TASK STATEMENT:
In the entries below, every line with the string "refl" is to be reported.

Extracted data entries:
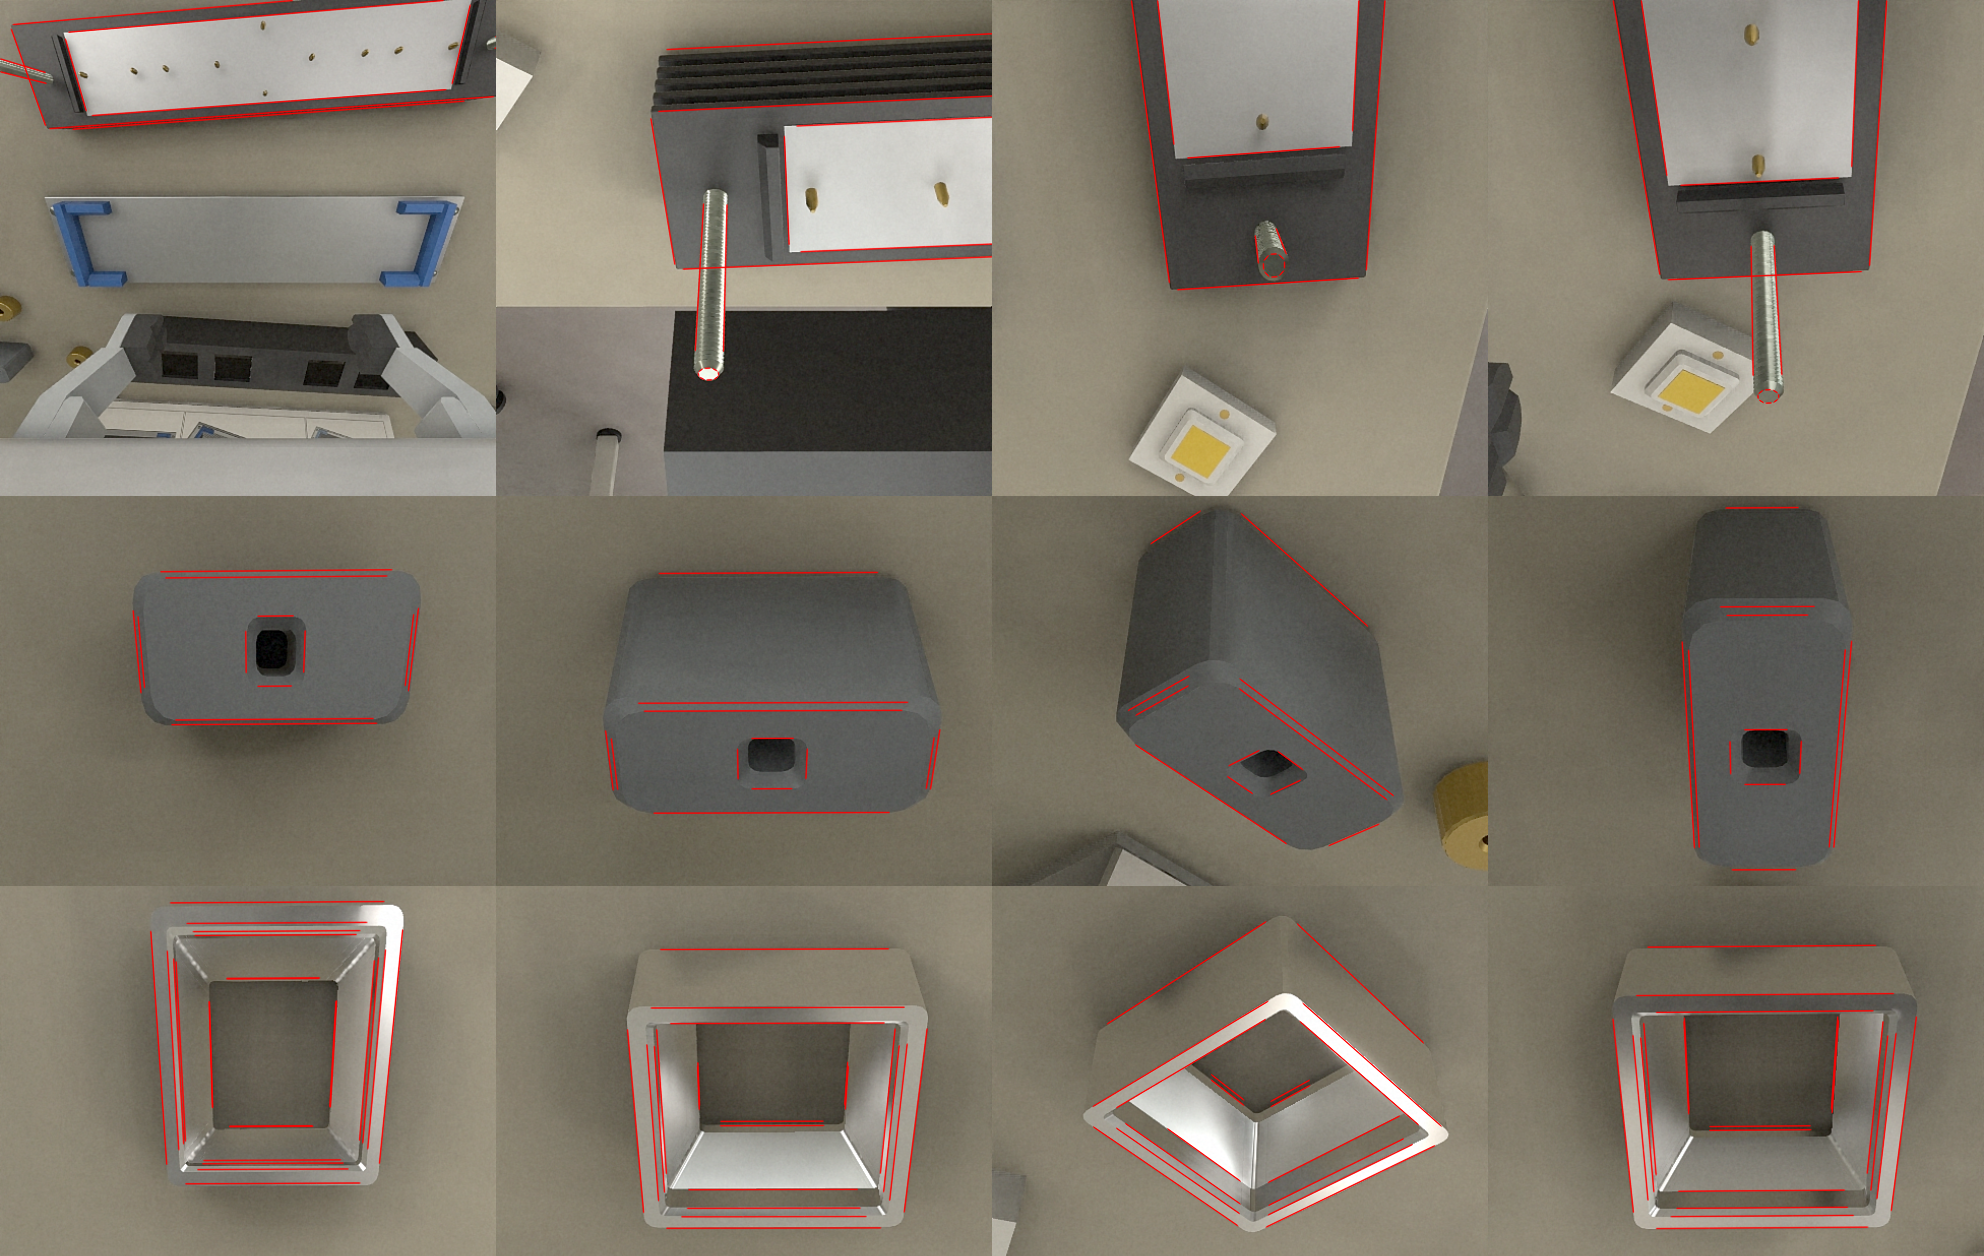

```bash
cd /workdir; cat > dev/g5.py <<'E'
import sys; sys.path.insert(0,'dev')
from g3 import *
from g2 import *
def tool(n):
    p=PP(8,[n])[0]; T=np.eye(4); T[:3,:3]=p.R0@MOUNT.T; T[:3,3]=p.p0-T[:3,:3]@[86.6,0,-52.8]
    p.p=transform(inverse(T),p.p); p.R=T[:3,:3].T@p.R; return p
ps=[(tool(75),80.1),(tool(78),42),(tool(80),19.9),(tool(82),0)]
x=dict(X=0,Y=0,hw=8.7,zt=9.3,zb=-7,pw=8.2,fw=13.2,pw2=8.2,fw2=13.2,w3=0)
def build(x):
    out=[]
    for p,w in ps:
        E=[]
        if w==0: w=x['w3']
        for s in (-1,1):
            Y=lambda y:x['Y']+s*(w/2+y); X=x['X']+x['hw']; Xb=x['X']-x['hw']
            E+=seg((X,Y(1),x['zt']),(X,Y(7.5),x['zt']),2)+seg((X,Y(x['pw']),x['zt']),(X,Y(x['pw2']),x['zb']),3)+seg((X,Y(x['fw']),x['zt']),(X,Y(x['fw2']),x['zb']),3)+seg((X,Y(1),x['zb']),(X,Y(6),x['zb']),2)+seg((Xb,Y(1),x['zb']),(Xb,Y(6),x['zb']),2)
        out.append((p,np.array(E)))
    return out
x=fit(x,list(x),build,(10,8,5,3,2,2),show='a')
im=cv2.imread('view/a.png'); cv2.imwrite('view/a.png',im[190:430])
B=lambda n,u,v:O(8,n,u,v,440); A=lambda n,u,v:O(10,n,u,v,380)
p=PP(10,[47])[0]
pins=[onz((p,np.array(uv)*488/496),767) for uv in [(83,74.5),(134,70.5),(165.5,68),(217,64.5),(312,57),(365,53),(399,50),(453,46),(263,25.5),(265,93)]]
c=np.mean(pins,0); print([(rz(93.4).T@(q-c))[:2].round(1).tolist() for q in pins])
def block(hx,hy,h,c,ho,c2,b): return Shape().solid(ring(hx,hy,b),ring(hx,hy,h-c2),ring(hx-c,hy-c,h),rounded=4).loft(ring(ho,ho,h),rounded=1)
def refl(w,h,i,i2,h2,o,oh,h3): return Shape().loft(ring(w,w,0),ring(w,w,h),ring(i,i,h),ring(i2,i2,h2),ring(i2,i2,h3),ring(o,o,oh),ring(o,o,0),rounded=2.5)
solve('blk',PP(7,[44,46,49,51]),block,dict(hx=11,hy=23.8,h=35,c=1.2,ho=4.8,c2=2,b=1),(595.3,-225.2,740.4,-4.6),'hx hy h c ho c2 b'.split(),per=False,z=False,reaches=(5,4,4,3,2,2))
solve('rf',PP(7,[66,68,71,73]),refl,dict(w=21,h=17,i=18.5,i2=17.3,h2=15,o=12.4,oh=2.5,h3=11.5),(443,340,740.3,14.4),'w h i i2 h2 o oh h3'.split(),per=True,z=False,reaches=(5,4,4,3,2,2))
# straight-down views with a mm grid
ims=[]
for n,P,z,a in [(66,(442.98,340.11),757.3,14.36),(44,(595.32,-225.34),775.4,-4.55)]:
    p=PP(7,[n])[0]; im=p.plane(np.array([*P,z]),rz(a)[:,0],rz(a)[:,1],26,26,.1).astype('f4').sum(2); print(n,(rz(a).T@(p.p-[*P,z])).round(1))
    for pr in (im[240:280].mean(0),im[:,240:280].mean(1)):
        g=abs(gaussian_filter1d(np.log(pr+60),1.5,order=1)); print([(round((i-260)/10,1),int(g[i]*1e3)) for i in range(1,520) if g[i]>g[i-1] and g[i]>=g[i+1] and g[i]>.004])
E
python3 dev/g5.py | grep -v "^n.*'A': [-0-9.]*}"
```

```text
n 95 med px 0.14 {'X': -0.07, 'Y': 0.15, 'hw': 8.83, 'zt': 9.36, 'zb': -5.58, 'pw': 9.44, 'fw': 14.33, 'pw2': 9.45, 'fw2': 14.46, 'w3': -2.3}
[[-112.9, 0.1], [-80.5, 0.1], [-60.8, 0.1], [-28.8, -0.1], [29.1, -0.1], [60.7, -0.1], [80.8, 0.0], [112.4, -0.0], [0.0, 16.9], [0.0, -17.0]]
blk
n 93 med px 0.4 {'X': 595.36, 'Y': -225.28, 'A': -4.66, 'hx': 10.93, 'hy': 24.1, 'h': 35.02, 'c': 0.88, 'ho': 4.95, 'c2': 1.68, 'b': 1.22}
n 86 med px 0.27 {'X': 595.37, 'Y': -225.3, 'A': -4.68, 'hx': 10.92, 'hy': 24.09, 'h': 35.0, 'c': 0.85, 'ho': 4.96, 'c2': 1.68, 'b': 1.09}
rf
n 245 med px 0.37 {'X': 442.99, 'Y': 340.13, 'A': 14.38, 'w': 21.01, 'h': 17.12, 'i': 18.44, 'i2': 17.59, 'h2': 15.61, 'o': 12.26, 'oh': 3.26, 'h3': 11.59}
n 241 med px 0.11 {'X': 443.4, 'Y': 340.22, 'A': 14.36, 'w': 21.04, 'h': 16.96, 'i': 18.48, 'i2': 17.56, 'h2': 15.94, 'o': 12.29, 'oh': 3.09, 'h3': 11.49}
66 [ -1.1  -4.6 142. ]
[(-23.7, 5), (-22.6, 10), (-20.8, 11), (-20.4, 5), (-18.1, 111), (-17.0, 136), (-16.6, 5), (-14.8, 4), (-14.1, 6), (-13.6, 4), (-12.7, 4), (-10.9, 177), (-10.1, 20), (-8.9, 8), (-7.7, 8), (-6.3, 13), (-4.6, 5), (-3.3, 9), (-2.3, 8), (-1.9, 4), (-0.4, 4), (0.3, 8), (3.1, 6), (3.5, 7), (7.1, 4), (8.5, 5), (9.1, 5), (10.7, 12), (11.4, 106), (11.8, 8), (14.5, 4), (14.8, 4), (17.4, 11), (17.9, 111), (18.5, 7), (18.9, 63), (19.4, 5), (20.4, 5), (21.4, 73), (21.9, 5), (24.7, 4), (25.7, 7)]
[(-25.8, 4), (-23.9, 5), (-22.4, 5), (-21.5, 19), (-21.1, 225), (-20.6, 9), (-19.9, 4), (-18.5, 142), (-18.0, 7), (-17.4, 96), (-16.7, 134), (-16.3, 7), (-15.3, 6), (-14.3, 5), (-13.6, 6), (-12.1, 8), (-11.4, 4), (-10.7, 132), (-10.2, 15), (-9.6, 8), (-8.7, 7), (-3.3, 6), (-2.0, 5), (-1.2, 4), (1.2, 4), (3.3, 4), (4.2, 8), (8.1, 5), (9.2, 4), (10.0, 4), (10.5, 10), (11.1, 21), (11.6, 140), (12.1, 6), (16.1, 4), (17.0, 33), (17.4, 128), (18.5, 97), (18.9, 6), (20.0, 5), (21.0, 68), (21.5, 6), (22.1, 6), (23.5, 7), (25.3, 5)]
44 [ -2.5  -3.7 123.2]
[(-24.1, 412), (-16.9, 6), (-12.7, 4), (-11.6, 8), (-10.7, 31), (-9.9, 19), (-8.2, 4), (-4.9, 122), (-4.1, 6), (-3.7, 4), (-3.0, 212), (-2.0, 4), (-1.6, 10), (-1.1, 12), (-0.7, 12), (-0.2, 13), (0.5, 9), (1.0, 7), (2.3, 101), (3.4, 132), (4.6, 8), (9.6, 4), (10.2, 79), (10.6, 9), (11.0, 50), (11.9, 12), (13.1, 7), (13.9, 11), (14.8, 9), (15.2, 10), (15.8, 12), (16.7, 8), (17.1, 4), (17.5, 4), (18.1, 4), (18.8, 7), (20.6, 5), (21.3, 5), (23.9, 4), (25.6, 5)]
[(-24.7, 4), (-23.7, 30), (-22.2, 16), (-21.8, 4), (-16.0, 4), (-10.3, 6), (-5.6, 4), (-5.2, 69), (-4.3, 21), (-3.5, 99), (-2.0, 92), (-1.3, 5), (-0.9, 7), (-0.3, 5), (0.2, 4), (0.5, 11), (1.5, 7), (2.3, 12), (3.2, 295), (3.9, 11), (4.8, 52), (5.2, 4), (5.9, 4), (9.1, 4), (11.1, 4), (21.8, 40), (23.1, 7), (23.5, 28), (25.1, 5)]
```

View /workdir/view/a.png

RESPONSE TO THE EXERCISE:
def refl(w,h,i,i2,h2,o,oh,h3): return Shape().loft(ring(w,w,0),ring(w,w,h),ring(i,i,h),ring(i2,i2,h2),ring(i2,i2,h3),ring(o,o,oh),ring(o,o,0),rounded=2.5)
solve('rf',PP(7,[66,68,71,73]),refl,dict(w=21,h=17,i=18.5,i2=17.3,h2=15,o=12.4,oh=2.5,h3=11.5),(443,340,740.3,14.4),'w h i i2 h2 o oh h3'.split(),per=True,z=False,reaches=(5,4,4,3,2,2))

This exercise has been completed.